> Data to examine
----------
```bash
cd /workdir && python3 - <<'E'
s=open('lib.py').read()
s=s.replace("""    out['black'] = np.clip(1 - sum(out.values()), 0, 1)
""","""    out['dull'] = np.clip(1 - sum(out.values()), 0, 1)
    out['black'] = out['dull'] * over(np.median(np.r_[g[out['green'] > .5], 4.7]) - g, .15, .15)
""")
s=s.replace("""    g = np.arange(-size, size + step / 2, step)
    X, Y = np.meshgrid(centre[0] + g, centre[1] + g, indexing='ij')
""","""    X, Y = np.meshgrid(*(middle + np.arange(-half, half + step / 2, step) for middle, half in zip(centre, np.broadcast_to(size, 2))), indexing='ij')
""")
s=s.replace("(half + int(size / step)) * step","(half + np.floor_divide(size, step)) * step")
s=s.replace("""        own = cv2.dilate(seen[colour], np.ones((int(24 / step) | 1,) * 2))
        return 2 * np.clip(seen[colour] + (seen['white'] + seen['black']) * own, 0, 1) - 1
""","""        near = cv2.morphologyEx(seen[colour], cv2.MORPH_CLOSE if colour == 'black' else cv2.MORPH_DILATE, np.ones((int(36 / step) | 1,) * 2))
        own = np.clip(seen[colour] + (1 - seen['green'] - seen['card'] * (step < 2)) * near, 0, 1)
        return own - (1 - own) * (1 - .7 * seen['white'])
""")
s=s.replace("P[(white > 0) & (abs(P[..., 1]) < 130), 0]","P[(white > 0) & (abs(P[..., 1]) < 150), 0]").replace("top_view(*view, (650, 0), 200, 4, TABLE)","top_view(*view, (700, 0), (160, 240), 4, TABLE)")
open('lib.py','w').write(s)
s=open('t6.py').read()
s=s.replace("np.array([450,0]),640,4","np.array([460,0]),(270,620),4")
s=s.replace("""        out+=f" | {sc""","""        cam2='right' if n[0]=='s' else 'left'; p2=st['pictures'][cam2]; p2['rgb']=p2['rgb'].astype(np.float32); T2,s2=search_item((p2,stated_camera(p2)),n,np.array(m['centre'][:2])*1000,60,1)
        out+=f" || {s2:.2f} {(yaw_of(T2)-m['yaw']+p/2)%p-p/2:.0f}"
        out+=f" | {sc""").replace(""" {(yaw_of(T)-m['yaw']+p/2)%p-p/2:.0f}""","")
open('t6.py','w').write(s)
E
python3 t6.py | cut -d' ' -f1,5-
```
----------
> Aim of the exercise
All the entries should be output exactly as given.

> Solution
```bash
cd /workdir && python3 - <<'E'
s=open('lib.py').read()
s=s.replace("""    out['black'] = np.clip(1 - sum(out.values()), 0, 1)
""","""    out['dull'] = np.clip(1 - sum(out.values()), 0, 1)
    out['black'] = out['dull'] * over(np.median(np.r_[g[out['green'] > .5], 4.7]) - g, .15, .15)
""")
s=s.replace("""    g = np.arange(-size, size + step / 2, step)
    X, Y = np.meshgrid(centre[0] + g, centre[1] + g, indexing='ij')
""","""    X, Y = np.meshgrid(*(middle + np.arange(-half, half + step / 2, step) for middle, half in zip(centre, np.broadcast_to(size, 2))), indexing='ij')
""")
s=s.replace("(half + int(size / step)) * step","(half + np.floor_divide(size, step)) * step")
s=s.replace("""        own = cv2.dilate(seen[colour], np.ones((int(24 / step) | 1,) * 2))
        return 2 * np.clip(seen[colour] + (seen['white'] + seen['black']) * own, 0, 1) - 1
""","""        near = cv2.morphologyEx(seen[colour], cv2.MORPH_CLOSE if colour == 'black' else cv2.MORPH_DILATE, np.ones((int(36 / step) | 1,) * 2))
        own = np.clip(seen[colour] + (1 - seen['green'] - seen['card'] * (step < 2)) * near, 0, 1)
        return own - (1 - own) * (1 - .7 * seen['white'])
""")
s=s.replace("P[(white > 0) & (abs(P[..., 1]) < 130), 0]","P[(white > 0) & (abs(P[..., 1]) < 150), 0]").replace("top_view(*view, (650, 0), 200, 4, TABLE)","top_view(*view, (700, 0), (160, 240), 4, TABLE)")
open('lib.py','w').write(s)
s=open('t6.py').read()
s=s.replace("np.array([450,0]),640,4","np.array([460,0]),(270,620),4")
s=s.replace("""        out+=f" | {sc""","""        cam2='right' if n[0]=='s' else 'left'; p2=st['pictures'][cam2]; p2['rgb']=p2['rgb'].astype(np.float32); T2,s2=search_item((p2,stated_camera(p2)),n,np.array(m['centre'][:2])*1000,60,1)
        out+=f" || {s2:.2f} {(yaw_of(T2)-m['yaw']+p/2)%p-p/2:.0f}"
        out+=f" | {sc""").replace(""" {(yaw_of(T)-m['yaw']+p/2)%p-p/2:.0f}""","")
open('t6.py','w').write(s)
E
python3 t6.py | cut -d' ' -f1,5-
```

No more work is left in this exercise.